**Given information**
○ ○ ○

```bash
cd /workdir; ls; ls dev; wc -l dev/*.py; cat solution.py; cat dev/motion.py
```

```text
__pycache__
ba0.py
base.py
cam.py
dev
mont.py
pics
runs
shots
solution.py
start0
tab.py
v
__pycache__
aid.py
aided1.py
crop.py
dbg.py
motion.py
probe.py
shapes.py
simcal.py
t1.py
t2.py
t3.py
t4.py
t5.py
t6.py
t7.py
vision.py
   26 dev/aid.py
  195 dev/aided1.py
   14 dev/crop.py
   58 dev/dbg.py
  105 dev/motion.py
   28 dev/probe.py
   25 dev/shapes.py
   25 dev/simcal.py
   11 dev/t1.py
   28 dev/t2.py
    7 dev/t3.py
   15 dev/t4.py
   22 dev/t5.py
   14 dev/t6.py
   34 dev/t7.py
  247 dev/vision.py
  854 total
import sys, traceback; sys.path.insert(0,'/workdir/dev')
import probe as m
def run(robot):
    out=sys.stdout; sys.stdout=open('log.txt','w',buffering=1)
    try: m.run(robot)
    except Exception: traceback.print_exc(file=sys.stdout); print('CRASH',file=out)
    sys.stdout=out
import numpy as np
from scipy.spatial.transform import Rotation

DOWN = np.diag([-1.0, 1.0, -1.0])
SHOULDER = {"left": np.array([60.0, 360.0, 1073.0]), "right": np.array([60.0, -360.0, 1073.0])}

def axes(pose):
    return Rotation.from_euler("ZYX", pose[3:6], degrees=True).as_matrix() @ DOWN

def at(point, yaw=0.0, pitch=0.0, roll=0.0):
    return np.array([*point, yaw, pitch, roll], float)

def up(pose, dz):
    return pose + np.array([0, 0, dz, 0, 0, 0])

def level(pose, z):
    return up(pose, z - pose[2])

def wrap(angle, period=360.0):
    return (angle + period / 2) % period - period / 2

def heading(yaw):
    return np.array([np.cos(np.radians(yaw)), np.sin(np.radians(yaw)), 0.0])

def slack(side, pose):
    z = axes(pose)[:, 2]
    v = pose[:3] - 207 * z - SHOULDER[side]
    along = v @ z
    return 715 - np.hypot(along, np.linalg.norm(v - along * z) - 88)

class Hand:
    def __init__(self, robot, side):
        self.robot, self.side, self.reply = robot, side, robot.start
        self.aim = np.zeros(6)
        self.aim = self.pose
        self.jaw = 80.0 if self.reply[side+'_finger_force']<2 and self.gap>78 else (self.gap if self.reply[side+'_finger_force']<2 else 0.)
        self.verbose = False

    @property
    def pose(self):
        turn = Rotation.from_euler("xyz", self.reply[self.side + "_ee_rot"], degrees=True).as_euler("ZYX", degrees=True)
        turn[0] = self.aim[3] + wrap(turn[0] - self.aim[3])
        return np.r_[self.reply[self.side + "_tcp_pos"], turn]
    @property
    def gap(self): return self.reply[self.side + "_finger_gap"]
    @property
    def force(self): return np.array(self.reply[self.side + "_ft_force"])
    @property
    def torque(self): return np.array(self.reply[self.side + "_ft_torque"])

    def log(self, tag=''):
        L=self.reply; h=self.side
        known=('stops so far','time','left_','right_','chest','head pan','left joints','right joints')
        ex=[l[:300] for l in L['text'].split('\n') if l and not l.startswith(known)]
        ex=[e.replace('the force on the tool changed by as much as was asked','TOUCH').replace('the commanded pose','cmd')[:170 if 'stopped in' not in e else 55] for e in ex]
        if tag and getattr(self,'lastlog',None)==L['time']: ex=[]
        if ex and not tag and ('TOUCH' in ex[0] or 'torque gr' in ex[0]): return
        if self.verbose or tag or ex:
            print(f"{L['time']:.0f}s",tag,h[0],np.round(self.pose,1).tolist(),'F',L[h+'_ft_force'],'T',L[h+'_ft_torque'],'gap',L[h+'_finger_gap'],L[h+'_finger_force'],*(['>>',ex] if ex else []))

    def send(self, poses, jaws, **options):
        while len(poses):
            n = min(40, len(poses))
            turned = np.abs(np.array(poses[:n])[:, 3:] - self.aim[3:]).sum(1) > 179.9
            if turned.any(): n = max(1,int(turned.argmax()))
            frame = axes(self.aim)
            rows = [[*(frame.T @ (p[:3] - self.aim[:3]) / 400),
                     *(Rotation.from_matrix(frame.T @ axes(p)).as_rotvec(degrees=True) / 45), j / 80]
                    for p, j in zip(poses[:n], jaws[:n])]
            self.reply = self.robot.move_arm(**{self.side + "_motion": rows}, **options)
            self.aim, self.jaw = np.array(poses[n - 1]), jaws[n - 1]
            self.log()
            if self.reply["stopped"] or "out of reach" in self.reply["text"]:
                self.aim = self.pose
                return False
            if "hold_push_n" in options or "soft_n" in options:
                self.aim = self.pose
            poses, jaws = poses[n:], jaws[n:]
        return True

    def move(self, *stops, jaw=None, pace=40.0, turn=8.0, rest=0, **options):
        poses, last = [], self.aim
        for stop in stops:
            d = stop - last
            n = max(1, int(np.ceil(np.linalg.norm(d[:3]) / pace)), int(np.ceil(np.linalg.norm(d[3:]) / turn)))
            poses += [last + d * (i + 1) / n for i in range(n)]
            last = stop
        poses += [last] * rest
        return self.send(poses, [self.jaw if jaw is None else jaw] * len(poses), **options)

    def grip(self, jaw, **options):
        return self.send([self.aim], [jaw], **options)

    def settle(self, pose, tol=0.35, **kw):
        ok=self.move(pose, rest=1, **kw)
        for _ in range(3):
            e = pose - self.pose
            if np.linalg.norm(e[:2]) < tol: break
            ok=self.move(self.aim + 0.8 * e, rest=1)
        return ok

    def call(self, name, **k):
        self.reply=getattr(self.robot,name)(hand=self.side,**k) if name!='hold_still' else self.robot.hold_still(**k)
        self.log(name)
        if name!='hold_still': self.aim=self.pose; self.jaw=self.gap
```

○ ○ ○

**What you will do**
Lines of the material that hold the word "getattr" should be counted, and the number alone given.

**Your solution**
2